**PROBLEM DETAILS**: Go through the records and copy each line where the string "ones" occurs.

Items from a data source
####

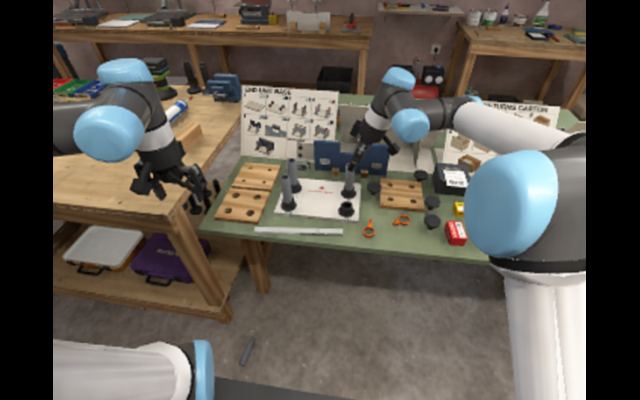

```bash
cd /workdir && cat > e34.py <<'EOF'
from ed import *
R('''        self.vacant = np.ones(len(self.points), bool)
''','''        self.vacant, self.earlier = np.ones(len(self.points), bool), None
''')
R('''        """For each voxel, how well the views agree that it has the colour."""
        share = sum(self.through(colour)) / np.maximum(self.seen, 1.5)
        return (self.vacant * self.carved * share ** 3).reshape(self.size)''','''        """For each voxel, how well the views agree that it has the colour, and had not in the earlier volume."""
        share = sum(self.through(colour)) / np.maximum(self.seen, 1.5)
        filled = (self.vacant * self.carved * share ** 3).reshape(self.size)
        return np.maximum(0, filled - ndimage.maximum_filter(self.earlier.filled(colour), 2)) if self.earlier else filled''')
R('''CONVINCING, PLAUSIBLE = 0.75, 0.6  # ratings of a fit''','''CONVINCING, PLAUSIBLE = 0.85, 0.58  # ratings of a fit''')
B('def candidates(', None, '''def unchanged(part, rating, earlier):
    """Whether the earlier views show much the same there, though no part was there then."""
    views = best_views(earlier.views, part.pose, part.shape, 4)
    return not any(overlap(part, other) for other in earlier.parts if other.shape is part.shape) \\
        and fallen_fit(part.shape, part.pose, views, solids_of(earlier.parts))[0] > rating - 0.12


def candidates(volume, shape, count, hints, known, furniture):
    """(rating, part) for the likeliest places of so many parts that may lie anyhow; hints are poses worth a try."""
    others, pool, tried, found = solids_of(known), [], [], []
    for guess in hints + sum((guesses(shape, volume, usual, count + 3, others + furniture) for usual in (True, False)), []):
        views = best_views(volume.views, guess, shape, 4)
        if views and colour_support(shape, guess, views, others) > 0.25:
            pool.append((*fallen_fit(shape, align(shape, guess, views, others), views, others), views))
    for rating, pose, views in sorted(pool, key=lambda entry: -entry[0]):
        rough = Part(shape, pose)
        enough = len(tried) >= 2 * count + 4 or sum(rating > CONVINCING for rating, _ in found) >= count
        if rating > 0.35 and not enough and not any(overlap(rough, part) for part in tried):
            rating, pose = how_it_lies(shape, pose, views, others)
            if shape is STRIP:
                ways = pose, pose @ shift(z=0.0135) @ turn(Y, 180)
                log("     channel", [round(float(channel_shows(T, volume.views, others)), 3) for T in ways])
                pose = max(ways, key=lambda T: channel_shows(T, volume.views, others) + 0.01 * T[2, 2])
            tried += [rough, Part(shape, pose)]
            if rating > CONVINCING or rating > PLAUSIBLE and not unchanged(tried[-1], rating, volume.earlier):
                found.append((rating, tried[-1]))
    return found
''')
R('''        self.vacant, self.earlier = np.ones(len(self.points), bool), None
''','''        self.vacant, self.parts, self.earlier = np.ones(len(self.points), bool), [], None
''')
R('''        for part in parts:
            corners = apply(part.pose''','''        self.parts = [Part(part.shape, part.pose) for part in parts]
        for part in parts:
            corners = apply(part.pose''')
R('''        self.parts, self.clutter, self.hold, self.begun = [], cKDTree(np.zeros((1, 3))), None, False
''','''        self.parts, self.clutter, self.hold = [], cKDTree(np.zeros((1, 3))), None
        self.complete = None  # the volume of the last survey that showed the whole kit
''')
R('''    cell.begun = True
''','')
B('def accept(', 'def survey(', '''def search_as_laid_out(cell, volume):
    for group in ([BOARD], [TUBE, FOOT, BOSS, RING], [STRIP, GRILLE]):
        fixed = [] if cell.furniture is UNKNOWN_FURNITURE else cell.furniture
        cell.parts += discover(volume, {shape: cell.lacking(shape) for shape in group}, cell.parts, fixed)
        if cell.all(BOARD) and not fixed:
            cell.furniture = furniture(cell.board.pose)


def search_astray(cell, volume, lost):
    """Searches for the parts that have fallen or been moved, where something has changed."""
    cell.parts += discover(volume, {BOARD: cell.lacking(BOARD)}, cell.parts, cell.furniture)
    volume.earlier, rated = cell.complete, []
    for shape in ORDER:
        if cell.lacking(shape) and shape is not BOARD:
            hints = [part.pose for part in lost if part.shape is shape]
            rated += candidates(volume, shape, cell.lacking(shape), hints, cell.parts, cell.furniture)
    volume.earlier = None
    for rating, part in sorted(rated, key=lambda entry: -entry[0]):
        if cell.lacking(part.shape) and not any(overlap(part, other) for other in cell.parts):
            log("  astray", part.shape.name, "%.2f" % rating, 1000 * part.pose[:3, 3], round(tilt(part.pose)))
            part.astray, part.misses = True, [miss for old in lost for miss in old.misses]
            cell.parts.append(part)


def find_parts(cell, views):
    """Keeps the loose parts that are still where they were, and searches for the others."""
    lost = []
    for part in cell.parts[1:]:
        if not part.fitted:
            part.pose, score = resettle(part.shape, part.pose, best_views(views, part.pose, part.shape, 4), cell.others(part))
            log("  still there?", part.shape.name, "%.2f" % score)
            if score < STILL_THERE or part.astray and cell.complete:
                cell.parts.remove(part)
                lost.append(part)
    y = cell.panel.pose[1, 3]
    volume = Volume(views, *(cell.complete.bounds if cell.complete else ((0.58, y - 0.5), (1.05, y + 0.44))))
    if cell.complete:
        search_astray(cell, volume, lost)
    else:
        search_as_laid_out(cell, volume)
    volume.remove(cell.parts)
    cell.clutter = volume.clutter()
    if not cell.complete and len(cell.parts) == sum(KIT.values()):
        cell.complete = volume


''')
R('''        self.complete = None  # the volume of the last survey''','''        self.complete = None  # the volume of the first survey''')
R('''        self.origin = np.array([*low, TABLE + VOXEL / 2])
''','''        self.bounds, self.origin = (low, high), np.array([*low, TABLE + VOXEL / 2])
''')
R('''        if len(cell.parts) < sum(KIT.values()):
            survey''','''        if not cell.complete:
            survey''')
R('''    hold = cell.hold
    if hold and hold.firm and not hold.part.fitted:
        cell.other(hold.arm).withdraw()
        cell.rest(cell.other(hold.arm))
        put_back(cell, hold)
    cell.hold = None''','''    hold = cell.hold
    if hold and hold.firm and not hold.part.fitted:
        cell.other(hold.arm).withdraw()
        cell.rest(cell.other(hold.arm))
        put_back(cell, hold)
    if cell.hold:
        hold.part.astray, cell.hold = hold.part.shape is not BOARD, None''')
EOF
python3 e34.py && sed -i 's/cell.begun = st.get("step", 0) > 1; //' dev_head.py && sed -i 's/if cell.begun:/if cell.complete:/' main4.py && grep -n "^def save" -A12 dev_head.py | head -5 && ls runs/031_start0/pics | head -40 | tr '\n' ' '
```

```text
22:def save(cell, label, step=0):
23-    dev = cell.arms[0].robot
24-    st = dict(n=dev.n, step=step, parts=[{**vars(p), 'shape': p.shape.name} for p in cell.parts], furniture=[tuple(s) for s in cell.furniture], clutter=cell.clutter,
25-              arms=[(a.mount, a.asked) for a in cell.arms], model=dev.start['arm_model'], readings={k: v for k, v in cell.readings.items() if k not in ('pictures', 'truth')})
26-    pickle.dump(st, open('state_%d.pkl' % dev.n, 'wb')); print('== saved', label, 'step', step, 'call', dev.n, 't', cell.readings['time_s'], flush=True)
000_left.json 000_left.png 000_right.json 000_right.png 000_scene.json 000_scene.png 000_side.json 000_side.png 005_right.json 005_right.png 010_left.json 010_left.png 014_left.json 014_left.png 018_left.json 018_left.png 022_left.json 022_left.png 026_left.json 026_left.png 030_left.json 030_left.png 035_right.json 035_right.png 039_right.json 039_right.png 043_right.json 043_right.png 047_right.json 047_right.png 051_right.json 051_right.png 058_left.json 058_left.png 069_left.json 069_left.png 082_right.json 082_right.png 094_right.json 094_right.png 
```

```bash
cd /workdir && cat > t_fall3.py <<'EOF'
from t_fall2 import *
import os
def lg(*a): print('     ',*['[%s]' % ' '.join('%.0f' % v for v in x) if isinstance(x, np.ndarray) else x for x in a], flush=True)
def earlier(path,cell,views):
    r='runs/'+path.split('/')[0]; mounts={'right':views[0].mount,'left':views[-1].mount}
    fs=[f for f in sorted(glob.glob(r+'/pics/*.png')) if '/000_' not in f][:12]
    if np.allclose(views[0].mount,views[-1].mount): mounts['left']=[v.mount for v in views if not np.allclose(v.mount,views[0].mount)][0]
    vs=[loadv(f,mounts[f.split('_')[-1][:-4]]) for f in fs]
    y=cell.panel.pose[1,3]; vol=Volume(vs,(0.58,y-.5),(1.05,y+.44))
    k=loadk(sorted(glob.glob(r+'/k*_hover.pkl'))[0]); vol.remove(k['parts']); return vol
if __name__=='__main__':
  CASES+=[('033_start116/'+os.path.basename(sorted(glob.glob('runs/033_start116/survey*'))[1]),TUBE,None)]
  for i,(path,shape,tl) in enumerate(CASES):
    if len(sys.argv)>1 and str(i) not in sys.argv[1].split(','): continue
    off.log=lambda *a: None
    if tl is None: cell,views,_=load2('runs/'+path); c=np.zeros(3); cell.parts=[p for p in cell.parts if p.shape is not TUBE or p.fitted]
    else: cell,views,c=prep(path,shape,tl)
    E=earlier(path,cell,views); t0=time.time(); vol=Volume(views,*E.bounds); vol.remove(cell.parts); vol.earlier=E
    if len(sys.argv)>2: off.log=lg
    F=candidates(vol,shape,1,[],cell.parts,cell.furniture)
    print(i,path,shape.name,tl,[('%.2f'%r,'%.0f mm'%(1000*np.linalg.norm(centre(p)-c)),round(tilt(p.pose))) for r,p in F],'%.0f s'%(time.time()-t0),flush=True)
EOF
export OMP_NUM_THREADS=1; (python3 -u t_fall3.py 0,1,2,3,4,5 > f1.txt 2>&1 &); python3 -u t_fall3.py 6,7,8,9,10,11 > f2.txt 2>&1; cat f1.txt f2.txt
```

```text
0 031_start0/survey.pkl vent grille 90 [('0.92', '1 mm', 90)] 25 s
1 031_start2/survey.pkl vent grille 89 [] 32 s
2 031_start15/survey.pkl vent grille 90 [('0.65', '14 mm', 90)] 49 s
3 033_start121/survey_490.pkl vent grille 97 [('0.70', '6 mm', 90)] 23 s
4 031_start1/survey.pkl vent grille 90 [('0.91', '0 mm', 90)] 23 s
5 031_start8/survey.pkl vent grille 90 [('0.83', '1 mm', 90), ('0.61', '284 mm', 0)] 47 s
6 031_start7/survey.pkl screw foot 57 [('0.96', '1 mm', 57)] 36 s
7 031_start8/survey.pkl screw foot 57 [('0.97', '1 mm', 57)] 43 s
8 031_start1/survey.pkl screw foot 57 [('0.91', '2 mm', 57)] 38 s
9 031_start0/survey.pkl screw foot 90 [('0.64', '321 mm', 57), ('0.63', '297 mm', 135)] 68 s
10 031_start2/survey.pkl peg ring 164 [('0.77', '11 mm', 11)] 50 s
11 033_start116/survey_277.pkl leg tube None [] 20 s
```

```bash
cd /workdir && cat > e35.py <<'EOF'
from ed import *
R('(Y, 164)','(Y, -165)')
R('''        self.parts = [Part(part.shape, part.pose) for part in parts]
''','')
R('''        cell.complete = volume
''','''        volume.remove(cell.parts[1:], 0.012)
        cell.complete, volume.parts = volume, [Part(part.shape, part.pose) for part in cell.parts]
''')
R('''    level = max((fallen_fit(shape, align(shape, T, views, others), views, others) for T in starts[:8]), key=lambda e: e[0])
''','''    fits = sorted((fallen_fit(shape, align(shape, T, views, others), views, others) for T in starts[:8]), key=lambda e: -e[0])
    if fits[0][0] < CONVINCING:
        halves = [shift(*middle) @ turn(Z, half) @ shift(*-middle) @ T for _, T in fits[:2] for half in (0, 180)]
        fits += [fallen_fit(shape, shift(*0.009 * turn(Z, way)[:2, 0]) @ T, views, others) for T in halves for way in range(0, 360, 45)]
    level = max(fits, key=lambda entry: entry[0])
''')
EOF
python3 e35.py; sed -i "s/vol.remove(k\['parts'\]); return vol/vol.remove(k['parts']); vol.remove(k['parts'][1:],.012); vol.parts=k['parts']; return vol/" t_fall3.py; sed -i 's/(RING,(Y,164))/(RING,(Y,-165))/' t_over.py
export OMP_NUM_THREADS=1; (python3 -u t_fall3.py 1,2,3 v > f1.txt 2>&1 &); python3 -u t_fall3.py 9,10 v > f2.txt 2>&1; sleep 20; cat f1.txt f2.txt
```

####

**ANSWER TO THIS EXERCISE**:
R('''        self.vacant = np.ones(len(self.points), bool)
''','''        self.vacant, self.earlier = np.ones(len(self.points), bool), None
R('''        self.vacant, self.earlier = np.ones(len(self.points), bool), None
''','''        self.vacant, self.parts, self.earlier = np.ones(len(self.points), bool), [], None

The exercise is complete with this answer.